Second, a rabbit isn't a hamster you can stick in a cage and look at occasionally. It's not *quite* a dog or a cat, but its much more a member of the family than that. It needs human interaction and attention not just daily, but a couple hours minimum daily. Would you leave a dog in a crate or a cat in a travel carrier all day? I'm assuming no, that the thought is ridiculous and abusive. Well same goes for rabbits. They are amazing, intellegent, loving creatures. They are intuitive and can learn, they'll learn simple tricks, to come when you call, to be litter trained and more.

Here's the set up for my rabbits to see what is acceptable-
1228.photobucket.com/albums/ee447/kadydidit/Easter/10-29-2011_1 dot jpg

Main things to notice, lots of space, lots of hay, and cardboard. I now have those waterers instead of a bowl, most bunnies prefer to drink from crocks or bowls over water bottles. Its also easier to clean. In addition to their pen, my older bun Samson (you can see her bum behind the air cleaner) is free roam all day, and Lady is still litter learning so she gets her pen and several hours of kitchen time (easier poo cleanup). They also aren't bonded yet as Lady isn't spayed, so I have to keep them separate. Those pens are only 40 bucks on Amazon, you can make a floor if your worried about your floor by just buying some cheap linoleum. But once they are litter trained, they are super super clean (Notice Samsons pen, I scrub down maybe every couple of months with a little vinegar).
They also get nightly salads, romaine lettuce, a little kale and collared greens, and a tiny bit of shredded carrots.

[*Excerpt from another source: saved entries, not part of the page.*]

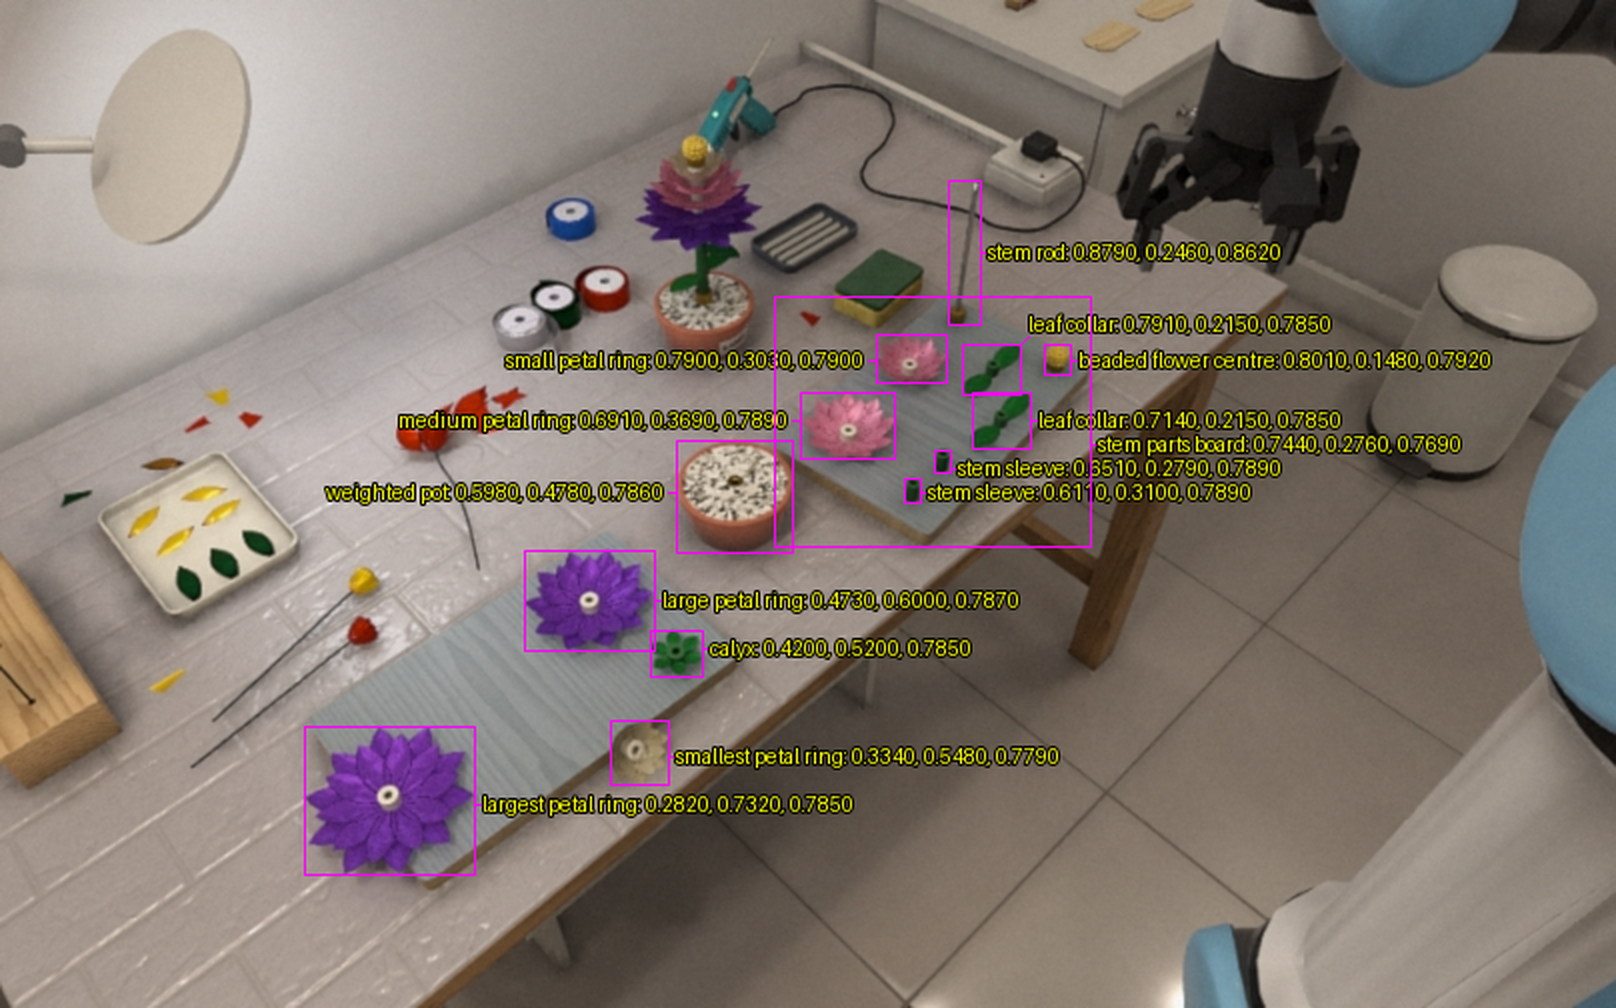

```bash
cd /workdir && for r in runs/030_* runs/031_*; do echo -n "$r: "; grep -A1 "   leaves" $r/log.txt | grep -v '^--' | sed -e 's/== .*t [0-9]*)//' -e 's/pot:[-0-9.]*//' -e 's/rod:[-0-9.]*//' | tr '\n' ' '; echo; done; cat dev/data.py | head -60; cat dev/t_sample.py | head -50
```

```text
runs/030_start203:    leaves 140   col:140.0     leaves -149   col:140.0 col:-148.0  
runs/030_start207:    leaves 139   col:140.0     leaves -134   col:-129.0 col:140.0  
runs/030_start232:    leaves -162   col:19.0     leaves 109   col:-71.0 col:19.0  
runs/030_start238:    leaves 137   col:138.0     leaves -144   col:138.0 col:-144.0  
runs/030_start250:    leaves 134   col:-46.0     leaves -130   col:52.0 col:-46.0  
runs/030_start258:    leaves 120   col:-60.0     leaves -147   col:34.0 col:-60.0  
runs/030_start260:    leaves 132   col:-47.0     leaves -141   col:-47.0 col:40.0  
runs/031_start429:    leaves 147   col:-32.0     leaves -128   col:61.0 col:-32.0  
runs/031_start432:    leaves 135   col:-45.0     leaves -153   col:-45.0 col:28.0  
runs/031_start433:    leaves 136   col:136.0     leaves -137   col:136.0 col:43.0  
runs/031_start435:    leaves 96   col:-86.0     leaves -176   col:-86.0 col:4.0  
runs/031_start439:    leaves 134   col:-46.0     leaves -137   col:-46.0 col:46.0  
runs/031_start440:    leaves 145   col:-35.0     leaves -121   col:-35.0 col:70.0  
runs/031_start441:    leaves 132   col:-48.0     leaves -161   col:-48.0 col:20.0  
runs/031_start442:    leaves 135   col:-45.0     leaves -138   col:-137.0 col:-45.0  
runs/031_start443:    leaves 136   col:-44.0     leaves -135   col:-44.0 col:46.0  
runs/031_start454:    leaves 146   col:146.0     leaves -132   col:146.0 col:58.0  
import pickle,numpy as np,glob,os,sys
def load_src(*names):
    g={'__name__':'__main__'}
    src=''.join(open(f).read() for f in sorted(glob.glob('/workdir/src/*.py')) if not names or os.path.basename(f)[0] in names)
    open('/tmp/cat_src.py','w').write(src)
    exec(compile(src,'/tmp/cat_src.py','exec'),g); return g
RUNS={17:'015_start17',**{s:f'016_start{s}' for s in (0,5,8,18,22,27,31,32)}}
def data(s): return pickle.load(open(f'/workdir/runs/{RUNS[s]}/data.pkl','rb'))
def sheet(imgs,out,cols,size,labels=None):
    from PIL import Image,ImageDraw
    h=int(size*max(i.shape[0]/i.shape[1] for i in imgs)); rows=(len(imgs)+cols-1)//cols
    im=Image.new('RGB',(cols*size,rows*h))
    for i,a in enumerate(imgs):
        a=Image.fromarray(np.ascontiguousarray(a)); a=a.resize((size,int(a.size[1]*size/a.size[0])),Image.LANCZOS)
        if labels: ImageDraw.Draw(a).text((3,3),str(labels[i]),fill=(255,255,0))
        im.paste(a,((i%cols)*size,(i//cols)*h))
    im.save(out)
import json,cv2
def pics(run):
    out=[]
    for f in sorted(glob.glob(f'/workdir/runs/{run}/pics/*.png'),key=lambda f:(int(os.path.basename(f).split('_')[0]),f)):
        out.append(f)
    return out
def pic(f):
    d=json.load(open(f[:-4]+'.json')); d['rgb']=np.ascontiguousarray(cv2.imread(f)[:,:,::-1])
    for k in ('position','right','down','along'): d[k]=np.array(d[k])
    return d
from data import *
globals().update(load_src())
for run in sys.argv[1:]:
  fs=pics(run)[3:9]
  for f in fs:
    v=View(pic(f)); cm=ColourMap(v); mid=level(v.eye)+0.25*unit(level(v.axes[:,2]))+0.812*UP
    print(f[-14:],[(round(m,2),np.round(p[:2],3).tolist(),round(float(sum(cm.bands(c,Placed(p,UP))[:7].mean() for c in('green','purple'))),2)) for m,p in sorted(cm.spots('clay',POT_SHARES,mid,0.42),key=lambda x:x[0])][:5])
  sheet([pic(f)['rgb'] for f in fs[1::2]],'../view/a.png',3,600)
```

I know you said out time isn't an option because of the dogs and cats, but I think you might be surprised about pet interactions. Is there a way to get a baby gate of block off the other animals in the other room for a hour a couple times a day? Rabbits like to sleep all day and are most active at dawn and dusk, so even out time while you are eating breakfast and dinner would be great. If not, a couple of those xpens would be good enough

I taught Samson to go back into her cage with bribery, she goes in every night around 8 for her salad.

I know you don't want this rabbit, but you've committed yourself to keeping it. You might as well learn about the awesome new addition to your family, and how to give it the best life.
Depending on what that bun has gone through and its temperament, it might be a challenging bond, but I promise its like no other. Start by letting it out more, sitting on the floor (with your laptop?) and basically ignoring him. He'll eventually come up to you, rabbits are extremely curious. When he does, have a treat ready, a sliver of carrot, a craisen, and just hold it in your palm or set it on your leg.

I know I wrote a lot, I'm sorry, I'm just really passionate about this. Probably because when I was younger I had a bunny who I didn't give a good life, and i had no way of knowing that it could've been better.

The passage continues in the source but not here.